Project description:We developed a laboratory-scale model to improve our understanding and capacity to assess the biological risks of genetically engineered bacteria and their genetic elements in the natural environment. Our hypothetical scenario concerns an industrial bioreactor failure resulting in the introduction of genetically engineered bacteria to a downstream municipal wastewater treatment plant (MWWTP). As the first step towards developing a model for this scenario, we sampled microbial communities from the aeration basin of a MWWTP at three seasonal time points. Having established a baseline for community composition, we investigated how the community changed when propagated in the laboratory, including cell culture media conditions that could provide selective pressure in future studies. Specifically, using PhyloChip 16S rRNA gene-targeting microarrays, we compared the compositions of sampled communities to those of inoculates propagated in the laboratory in simulated wastewater conditionally amended with various carbon sources (glucose, chloroacetate, D-threonine) or the ionic liquid 1-ethyl-3-methylimidazolium chloride ([C2mim]Cl). Proteobacteria, Bacteroidetes, and Actinobacteria were predominant in aeration basin and laboratory-cultured populations. Laboratory-cultured populations were enriched in Gammaproteobacteria. Enterobacteriaceae and Aeromonadaceae were enriched by glucose, Pseudomonadaceae by chloroacetate and D-threonine, and Burkholderiaceae by high (50 mM) concentrations of chloroacetate.
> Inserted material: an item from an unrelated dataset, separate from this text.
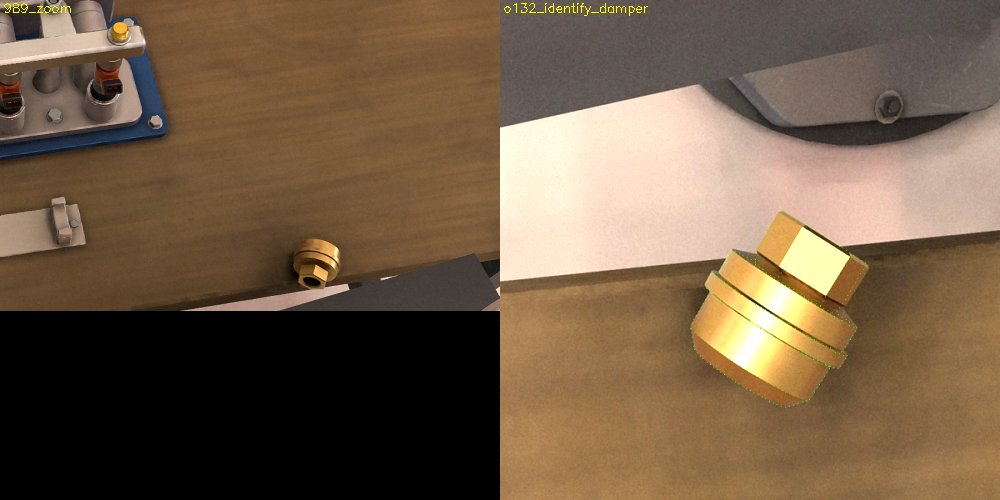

Microbial populations cultured with chloroacetate and D-threonine were more similar to sampled populations than thoes cultured with glucose or [C2mim]Cl. Although observed relative richness in operational taxonomic units was lower for laboratory cultures than for sampled populations, both flask and reactor systems cultured phylogenetically diverse communities. These results importantly provide a foundation for laboratory models of industrial bioreactor failure scenarios. 46 samples, flask and reactor experiments were conducted in triplicate with two exceptions: [C2mim]Cl_flask and No-Carbon_flask treatments had only one sample (no replicates).